State v. Ransell

41 Conn. 433 | Conn. | 1874

Phelps, J.

The information in this case is brought for the violation of one of the several clauses of section seventy-five, of chapter four, of title fifty-one, of the Revised Statutes of 1866, and the motion is predicated on certain alleged errors of the court in its ruling on the question of the admissibility of certain evidence, and in the instruction given to the jury.

The charge of the court is first objected to for the reason that the jury were instructed that the law imposes on husband and wife the reciprocal duties of the marriage relation while *440it continues, without reference to any particular circumstances connected with the marriage; and that if a marriage lawful in form and free from fraud or other invalidating difficulty was proved, the husband was bound to support the wife without regard to her previous character or conduct, or to any advice given or inducements held out to him, by reason of which he changed his determination not to marry.

In this we perceive no error. The instruction was of course given with reference to the facts in the case, and the recital in the motion shows that the defendant was acquainted with the previous character of his wife and participated in the wrongful conduct of which she is claimed to have been guilty before the marriage.
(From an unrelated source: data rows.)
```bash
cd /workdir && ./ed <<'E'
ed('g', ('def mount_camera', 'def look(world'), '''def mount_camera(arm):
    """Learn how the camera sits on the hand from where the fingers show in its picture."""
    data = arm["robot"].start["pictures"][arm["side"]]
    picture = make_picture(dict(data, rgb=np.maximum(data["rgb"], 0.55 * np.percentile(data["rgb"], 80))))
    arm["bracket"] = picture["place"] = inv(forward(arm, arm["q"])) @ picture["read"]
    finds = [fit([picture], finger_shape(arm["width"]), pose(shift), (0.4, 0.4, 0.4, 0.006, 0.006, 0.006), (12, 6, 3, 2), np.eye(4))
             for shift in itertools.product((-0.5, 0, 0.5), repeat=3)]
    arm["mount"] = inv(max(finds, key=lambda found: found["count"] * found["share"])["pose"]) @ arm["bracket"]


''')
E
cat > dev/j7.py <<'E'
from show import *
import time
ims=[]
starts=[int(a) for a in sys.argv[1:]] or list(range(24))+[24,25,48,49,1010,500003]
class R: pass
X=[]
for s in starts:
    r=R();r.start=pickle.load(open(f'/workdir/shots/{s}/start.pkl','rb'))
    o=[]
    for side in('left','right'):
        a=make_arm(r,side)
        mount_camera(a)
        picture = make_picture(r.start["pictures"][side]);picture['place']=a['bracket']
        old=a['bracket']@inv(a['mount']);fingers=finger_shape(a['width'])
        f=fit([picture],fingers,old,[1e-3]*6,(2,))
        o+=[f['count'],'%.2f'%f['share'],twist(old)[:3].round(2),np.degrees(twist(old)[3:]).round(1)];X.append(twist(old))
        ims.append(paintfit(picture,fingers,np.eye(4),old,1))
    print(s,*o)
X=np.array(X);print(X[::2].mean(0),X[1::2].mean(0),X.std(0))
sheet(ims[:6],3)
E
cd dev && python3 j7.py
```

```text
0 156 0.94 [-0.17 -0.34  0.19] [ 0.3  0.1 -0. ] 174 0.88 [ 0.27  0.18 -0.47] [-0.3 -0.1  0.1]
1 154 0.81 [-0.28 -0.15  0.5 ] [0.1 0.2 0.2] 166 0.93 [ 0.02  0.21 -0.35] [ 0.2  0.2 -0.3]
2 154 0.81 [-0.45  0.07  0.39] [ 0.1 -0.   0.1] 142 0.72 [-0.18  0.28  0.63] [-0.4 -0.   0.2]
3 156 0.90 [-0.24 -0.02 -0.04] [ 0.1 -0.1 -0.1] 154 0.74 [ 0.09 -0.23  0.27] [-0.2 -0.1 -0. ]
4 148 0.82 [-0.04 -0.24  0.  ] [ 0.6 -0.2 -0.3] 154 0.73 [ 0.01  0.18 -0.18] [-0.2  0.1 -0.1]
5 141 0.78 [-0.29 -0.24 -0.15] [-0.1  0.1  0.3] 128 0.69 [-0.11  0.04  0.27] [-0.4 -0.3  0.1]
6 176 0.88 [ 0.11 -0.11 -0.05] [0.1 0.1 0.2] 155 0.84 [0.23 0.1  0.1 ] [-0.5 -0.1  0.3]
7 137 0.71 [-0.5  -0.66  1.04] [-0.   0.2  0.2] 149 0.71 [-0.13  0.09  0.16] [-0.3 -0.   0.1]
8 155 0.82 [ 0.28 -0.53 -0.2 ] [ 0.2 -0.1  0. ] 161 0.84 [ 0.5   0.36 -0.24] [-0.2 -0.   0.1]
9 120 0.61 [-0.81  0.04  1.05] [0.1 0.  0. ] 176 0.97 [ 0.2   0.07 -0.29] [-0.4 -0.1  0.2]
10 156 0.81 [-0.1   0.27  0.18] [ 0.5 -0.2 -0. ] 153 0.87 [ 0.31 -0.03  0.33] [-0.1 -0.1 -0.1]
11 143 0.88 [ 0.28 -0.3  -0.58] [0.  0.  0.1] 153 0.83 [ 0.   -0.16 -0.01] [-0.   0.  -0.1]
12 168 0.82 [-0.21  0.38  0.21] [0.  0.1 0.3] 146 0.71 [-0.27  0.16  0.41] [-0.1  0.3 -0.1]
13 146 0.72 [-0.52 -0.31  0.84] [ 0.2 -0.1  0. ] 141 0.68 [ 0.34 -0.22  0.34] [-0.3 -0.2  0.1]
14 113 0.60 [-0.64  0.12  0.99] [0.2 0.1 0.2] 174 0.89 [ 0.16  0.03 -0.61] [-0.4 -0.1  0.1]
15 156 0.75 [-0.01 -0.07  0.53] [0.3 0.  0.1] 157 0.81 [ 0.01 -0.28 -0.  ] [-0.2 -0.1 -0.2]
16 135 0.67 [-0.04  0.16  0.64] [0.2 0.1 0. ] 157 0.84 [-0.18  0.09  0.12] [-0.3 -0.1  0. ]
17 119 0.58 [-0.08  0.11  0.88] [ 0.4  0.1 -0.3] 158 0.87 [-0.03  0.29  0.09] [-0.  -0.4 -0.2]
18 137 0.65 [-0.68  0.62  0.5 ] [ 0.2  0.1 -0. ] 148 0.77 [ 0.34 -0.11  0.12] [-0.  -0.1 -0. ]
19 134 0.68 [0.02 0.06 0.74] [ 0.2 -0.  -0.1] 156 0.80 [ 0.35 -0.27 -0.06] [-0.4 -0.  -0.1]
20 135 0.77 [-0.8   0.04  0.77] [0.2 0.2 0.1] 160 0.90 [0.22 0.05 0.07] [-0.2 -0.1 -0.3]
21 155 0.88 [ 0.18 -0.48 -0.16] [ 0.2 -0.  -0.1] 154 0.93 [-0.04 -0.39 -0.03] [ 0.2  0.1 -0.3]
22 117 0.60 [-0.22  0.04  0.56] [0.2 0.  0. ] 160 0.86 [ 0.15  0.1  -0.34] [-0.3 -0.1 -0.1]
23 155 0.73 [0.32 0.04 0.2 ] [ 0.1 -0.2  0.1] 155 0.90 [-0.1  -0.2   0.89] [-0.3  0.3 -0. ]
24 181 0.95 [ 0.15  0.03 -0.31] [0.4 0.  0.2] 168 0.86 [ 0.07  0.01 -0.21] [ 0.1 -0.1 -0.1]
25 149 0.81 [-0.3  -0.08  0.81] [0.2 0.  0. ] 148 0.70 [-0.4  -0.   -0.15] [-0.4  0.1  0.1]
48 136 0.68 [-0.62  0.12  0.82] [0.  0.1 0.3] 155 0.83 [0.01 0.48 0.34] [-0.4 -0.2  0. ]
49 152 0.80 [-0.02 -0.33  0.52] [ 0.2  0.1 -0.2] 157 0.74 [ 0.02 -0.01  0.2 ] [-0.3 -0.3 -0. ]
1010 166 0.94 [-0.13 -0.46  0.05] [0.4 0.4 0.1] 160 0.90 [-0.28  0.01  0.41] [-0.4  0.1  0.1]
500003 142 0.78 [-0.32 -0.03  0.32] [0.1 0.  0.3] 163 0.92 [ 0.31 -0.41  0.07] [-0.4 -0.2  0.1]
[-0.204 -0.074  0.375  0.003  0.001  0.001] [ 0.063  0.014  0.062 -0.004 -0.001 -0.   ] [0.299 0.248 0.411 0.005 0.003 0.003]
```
Any representations made to him while under arrest upon a process seeking to compel him to give security for the support of an unborn child whose paternity was charged to him, to the effect that he had better marry to avoid imprisonment, and that he need not live with and could obtain a divorce from his wife, though they may have operated to remove his objections to the marriage, yet they constitute no legal defence to a prosecution against him for misspending his earnings and not providing for the support of his family. If the obligation to support a wife and children may be held to be contingent upon such considerations, the security for their proper maintenance, now in many cases quite uncertain, will be precarious indeed.

It is further objected that the court declined to instruct the jury that to find the defendant guilty they must be satisfied beyond a reasonable doubt that he wilfully misspent those earnings which he should have appropriated to the support of his family, and did not otherwise provide for them, and that to convict the defendant they must find that he was a person of similar habits and character to those of the other classes of persons enumerated in the same section of the statute.

The jury were told that the other clauses in that section, and all questions of character, except as pertinent to the inquiry whether the defendant misspent his earnings, were immaterial, and that to determine that question in the affirma*441tive it was not necessary to prove a criminal, reprehensible, or morally improper expenditure of earnings; and that this clause of the statute was violated when a man having a family and earnings sufficient for their support, appropriates them to other purposes, leaving his family unprovided for; and that he was responsible if a vicious omission of duty was proved.

By this we do not understand, and we think the jury could ■not have understood the court to mean, that an intent to violate this provision of the law was not necessary. We think a vicious omission of duty includes such an intent. The record shows that the defendant deserted his wife immediately upon the marriage, and in fact married her with that purpose, and continued such desertion until his arrest upon the information. The intent to abandon his wife and his deliberate refusal to support his family, were under the circumstances necessarily found by the jury. The fact also appears that he was in the receipt of sufficient earnings, and thereby possessed the ability, to furnish the necessary support, but instead of doing that, that he expended them in assisting the family of his brother and for other purposes, all which may have been otherwise lawful, and not a literal wasting or squandering of his means, yet, accompanied by the wrongful intent, none the less a misspending with reference to the support of his family. We think the charge was in this respect unexceptionable.

The court admitted evidence offered by the state to prove the fact of non-support by the defendant of his family during the entire time, which was about a month, between the marriage of the parties and the commencement of the prosecution; to which the counsel for the defendant objected, ■ except as to that which applied only and directly to the day named in the information.

We do not dpubt but that the evidence was admissible, if not as substantive proof of the commission of the offence on the day named, at least to show the guilty intent to withhold the support which the law imposed on the defendant, and the intentional refusal to furnish which is an essential element *442in the offence. It may have been satisfactorily shown by a less amount of proof, or by that embraced within a narrower space of time, but we see no objection to it in its application to the question of intent existing in the mind of the defendant on the day named in the information.

We advise that a new trial be not granted.

In this opinion the other judges concurred; except Foster, J., who, having tried the case in the court below, did not sit.